When sound meets space

A sound artist and a clothes-maker collaborate to create a new soundscape in Lal Bagh

December 12, 2011 06:54 pm | Updated 06:54 pm IST

CREATIVE VISUALISATION Cathy Lane and Tessa Brown

CREATIVE VISUALISATION Cathy Lane and Tessa Brown

Turns out that art goes beyond a five-by-five frame, water colours, and sketches. Artists Cathy Lane, a sound artist, and Tessa Brown, a clothes-maker, use their strengths to do an installation along with the students from Shrishti.

A project that started with the assumption that people use their eyes more than they do their ears, the installation is being set up in the ficus grove in Lal Bagh.

“We are going to record songs from in and around Lal Bagh, which is predominantly Bangalore traffic and horns, but it is interesting. And that's where Tessa steps in — she creates the space, a textile structure that allows the natural sounds to come in, but can also integrate the recorded sounds, which is the sound as it was, as it is, and as it might be,” explains Cathy.

She continues, “It is about framing particular sounds by recording them accompanied by any relevant visuals that might enhance it. It's like watching a movie where all the action is outside the film.”

Tessa studied social anthropology, but is certain she has not done anything useful with it in her career.

She says, “I am essentially a clothes-maker and a lot of my clients happened to be artists and I have spent the past five years helping them realise their projects. I started getting interested in the idea of textile-bound spaces and Cathy wanted to create a space to listen to sounds.”

Their work starts with listening to a space. “The first installation we worked on in a park in London was on the flight path into Heathrow, and it was hard to find three seconds without the sound of aeroplanes. And when you are cut off by the textile structure and rely on hearing, you re-experience the sonic environment, which is heightened by the space. It's a space created to listen to our world,” says Cathy.

Both artists agree that it is a whole ocean of difference when you work with students from India. “The Indian students are very responsive and there is a lot of respect. A lot of Indian art is about a message and a story; in the West the aesthetic is to strip it and get down to essentials. We are trying to do that without taking away their personality. The listening is detailed enough.”

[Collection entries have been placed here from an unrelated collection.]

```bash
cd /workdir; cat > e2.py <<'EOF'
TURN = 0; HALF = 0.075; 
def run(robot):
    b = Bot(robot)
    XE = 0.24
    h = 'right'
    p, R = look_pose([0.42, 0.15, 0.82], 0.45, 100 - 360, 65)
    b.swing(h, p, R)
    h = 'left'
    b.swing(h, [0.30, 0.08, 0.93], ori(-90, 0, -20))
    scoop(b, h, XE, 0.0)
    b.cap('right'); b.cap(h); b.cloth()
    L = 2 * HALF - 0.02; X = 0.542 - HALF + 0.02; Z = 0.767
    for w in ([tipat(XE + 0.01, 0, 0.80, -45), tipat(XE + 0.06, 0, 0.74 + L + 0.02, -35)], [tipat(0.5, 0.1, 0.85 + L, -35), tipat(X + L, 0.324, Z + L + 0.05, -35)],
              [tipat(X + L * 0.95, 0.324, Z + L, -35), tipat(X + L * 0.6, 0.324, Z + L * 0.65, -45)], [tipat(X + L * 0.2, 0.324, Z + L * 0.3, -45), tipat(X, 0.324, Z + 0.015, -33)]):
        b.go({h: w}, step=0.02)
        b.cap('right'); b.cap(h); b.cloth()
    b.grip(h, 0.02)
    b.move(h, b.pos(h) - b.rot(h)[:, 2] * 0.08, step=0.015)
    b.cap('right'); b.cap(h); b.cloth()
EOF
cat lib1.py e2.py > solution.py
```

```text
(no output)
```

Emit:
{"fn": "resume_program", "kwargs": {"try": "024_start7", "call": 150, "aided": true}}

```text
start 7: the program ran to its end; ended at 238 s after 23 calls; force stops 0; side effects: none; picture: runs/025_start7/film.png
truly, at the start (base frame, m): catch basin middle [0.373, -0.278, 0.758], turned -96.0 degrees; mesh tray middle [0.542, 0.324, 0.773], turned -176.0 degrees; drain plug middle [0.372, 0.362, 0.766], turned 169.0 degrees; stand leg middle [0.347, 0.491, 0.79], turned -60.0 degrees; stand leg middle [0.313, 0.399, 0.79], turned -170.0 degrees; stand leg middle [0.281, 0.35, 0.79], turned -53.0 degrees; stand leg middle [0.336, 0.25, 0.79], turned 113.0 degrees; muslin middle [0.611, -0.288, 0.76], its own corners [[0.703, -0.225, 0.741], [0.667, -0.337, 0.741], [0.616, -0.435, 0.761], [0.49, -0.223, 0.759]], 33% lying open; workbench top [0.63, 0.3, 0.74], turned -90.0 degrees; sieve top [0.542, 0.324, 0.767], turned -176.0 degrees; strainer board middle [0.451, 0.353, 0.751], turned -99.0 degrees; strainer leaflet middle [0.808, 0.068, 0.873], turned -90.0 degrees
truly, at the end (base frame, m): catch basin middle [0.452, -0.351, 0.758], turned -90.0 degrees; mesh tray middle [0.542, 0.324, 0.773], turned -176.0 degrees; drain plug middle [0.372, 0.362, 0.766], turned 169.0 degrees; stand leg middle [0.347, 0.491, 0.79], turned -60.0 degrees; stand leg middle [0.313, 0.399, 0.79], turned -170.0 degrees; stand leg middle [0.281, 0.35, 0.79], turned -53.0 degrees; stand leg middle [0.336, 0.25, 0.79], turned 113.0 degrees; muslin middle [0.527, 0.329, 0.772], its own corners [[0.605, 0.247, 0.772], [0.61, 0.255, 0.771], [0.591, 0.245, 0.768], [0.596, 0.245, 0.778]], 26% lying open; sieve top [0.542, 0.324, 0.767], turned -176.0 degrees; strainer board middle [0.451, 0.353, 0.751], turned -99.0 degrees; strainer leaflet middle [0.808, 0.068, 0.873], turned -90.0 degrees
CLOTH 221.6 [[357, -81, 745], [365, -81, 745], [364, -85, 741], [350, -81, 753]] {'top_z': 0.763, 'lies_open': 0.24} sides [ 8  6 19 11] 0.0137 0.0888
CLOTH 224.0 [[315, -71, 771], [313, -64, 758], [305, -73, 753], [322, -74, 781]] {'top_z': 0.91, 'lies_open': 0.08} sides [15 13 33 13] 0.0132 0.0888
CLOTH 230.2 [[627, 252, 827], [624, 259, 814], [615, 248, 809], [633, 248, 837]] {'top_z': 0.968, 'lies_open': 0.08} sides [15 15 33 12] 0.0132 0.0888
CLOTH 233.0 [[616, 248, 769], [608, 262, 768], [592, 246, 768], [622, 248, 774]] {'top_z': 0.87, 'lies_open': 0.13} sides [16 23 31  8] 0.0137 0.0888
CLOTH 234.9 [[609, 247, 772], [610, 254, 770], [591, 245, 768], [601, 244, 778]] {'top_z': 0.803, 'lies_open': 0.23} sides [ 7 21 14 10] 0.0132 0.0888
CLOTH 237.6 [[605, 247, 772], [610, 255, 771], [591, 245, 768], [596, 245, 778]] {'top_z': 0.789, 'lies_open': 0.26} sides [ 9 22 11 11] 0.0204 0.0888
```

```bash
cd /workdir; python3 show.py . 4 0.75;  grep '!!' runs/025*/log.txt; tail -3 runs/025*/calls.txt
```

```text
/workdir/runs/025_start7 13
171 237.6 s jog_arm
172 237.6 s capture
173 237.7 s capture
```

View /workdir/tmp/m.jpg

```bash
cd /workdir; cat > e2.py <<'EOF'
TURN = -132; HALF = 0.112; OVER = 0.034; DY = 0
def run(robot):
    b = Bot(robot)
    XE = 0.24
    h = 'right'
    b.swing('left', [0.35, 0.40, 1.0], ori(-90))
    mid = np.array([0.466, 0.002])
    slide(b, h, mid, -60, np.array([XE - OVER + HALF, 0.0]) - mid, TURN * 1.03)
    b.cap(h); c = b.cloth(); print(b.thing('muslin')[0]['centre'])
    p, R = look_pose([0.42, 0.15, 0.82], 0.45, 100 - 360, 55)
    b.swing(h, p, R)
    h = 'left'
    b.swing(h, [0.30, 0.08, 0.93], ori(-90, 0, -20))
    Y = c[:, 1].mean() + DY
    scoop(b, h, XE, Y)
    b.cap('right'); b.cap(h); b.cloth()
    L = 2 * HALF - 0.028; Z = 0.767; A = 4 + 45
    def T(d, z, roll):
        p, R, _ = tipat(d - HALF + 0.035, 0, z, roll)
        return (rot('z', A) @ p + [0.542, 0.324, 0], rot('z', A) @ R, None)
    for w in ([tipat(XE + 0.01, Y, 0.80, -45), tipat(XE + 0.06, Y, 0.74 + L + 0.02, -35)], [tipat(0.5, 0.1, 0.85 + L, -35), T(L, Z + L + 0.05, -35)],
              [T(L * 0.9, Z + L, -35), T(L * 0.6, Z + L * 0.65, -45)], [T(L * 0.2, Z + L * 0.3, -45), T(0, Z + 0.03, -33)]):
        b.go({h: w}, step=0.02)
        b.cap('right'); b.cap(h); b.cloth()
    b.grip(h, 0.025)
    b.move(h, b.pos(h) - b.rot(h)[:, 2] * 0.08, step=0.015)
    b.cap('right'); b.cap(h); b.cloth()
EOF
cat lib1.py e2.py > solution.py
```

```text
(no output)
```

They also agree that it is different to work in another country. “There is a different attitude to doing things on your own over here. In the UK there isn't anybody to ask for help, whereas here there is somebody to weld and cut and sew and source. We only just realised we can have people do things for us.” they say, amazed.

The two women met through mutual friends at a New Years' party. “The next morning we went for a walk to discuss what we would like to do in the coming year, like everyone does in the new year and Tessa was talking about building large textile structures and I thought it would be interesting to have sound in those spaces,” narrates Cathy who always thought of music as art.

Tessa however says, “I never comfortably call myself an artist – I am a clothes maker.”

When it comes to their work, the artists are driven by a completely different sense of aesthetic, which is individual to their interest. “Tess is driven by the visuals, which are more dominant and I am driven by the sonic, it's a really different way of looking at the world. It's the tangible versus the intangible, but both are about the creation of space…sound is one of your main cues for space,” says Cathy.